Saturday, 6 March 2010

When Is a Writer Not a Writer?

My name is Richard, and I am a writer.

Sounds good, doesn't it? It's the one thing about myself that I'm always proud to tell people (for 'people', read 'anyone who'll listen'). But, am I? A writer, I mean. What is a writer? At what point, or by what criteria, can one rightly refer to oneself as ‘a writer’? This may seem, at first glance, a rather odd question, but it is one I wrestle with from time to time. Usually around the time I tell someone I’m a writer and feel a faint lack of authenticity, coupled with a loathsome voice in my head, telling me I’m a total phoney.

‘I’m a writer', I say.
‘You’re a total phoney', the loathsome voice says.
‘I have every right to call myself that'.
‘Yeah, but you’re not telling the whole story, are you?’
‘I’m relating the important bits’.
‘You’re a big phoney and you smell of poo’.

Let me explain, and at the same time assure you that I do not smell of poo. Not that I’m aware of, anyway.

I’ve written seven screenplays, two of which were optioned for a short while. I’m in the process of writing two novels and I’m a semi-conscientious blogger. I write. I love to write. It’s what I was meant to do. However, like most writers, I haven’t yet reached the point where my craft is my primary source of income. So, I am currently cursed with what people call ‘a day job’. You know, the thing that people advise you not to give up? Actually, my day job is a night job. I work the night shift in a hotel. It’s a thankless, tedious and demeaning job and certainly not the kind of thing you’re going to tell people you do. Not if you have a plausible alternative. Which, God be praised, I do. You see, I’m a writer.

‘Phoney'.
‘Oh, fuck off'.
‘Touched a nerve, have we?’

You see the issue?

So, the questions is, what labour defines you? The work which pays the rent or the work which you love but presently pays you little to nothing? Have I earned the right to tell people I’m a writer, or should I, in all honesty, tell people I work the night shift in a hotel? It’s like being Clark Kent, forever compelled to present that mild-mannered persona to the world, while desperate to tell people you meet that you’re actually Superman. After all, you really are Superman. Clark Kent just pays the rent. Ironically enough, he’s a writer too. I wonder if he gets the loathsome voice in his head?

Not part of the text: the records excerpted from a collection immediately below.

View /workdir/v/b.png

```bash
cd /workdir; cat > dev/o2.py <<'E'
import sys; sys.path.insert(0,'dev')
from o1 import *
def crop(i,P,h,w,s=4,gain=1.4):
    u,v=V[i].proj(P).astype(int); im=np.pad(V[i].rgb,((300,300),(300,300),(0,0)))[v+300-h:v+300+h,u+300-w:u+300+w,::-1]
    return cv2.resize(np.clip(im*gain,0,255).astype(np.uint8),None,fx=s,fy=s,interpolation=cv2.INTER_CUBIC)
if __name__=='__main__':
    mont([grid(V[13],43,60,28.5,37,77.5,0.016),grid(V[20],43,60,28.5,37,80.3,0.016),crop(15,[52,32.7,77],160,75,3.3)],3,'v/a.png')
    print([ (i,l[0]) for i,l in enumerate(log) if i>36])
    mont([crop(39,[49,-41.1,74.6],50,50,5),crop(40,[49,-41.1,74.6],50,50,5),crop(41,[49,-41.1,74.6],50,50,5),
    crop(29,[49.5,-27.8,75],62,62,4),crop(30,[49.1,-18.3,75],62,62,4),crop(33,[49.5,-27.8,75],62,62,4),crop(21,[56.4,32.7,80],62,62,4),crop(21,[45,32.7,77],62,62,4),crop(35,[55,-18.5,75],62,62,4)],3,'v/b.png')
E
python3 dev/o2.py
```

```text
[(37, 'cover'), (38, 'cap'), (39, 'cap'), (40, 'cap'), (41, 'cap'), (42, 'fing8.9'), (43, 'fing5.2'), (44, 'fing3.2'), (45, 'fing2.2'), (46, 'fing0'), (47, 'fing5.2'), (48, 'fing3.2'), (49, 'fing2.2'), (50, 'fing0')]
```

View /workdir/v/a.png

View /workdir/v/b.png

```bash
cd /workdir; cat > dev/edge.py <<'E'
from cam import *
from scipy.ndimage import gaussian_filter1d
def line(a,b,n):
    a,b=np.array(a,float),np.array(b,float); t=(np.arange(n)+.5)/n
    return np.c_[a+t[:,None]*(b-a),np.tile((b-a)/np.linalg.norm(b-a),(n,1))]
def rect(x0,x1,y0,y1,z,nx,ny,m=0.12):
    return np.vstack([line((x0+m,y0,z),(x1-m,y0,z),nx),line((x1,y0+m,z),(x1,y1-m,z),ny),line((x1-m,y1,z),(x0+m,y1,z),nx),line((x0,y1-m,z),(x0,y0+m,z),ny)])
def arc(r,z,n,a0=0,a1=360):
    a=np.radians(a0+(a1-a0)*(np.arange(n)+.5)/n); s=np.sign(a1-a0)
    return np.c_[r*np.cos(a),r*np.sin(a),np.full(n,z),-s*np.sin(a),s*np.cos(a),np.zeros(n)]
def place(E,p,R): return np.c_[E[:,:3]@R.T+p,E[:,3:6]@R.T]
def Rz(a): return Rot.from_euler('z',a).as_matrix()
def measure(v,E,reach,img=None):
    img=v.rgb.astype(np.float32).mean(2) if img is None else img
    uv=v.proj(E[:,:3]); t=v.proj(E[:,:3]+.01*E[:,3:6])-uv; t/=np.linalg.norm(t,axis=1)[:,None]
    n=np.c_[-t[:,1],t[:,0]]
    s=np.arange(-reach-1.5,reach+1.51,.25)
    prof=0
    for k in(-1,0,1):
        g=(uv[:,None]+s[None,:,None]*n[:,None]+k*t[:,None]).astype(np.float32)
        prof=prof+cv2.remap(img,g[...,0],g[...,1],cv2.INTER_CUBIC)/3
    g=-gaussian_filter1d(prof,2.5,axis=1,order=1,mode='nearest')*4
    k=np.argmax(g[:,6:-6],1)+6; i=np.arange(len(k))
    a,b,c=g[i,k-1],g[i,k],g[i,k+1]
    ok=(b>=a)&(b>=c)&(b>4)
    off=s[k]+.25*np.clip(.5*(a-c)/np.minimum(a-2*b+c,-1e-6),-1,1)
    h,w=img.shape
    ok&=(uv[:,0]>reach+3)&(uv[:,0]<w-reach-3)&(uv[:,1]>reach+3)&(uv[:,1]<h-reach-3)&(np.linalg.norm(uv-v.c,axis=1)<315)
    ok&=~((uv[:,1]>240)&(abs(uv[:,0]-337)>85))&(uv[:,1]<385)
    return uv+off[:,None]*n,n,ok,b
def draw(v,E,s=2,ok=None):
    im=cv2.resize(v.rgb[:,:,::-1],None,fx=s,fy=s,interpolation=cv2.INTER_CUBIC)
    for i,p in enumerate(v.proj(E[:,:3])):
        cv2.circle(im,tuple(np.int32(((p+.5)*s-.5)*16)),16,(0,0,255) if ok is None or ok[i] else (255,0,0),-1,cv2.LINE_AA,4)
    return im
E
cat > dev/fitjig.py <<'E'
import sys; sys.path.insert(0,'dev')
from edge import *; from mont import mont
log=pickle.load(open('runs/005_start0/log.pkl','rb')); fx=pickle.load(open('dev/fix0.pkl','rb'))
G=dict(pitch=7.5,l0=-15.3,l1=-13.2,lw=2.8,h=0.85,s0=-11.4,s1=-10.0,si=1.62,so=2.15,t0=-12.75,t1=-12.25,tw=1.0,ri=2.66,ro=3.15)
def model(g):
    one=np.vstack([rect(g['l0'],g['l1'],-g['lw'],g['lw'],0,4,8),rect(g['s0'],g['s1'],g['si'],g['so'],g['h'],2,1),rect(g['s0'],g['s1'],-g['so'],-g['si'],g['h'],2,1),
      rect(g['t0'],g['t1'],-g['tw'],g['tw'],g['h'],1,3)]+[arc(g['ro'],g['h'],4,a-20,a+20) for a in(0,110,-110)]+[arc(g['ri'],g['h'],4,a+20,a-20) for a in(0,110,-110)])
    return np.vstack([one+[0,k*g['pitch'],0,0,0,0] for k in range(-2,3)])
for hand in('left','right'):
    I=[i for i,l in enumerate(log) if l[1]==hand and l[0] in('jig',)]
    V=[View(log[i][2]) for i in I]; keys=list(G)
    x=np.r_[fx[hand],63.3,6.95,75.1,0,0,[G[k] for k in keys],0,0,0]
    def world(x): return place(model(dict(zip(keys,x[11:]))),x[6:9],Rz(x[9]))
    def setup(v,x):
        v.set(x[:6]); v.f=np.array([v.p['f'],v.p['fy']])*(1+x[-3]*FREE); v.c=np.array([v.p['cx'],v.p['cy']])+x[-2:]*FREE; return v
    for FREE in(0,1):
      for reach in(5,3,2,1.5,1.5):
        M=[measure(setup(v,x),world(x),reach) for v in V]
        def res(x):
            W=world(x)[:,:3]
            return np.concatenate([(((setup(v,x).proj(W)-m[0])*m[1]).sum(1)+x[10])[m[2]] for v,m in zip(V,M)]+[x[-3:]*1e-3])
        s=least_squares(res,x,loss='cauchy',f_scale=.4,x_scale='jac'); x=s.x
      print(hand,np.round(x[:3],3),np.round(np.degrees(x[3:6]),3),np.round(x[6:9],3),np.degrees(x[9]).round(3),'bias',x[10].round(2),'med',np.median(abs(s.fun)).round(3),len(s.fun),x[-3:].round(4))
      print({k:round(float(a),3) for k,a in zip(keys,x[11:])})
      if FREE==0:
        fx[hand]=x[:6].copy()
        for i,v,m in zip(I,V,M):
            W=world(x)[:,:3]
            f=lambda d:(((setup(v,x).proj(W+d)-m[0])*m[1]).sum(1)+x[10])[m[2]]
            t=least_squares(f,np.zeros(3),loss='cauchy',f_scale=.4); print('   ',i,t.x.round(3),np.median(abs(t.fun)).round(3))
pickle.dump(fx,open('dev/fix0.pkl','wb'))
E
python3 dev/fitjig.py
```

Is it, in fact, the case that the simple of act of writing makes you a writer, regardless of whether you ever get paid for it? Surely it’s the act that earns the definition, not the result of that act. I mean, is a musician only a musician if his songs are recorded? Is a rapist only a rapist if he gets convicted? No, of course not. That’s just ridiculous, right?

So why, when I tell people I’m a writer, do I feel like such a fraud?

And how much thinking is too much thinking?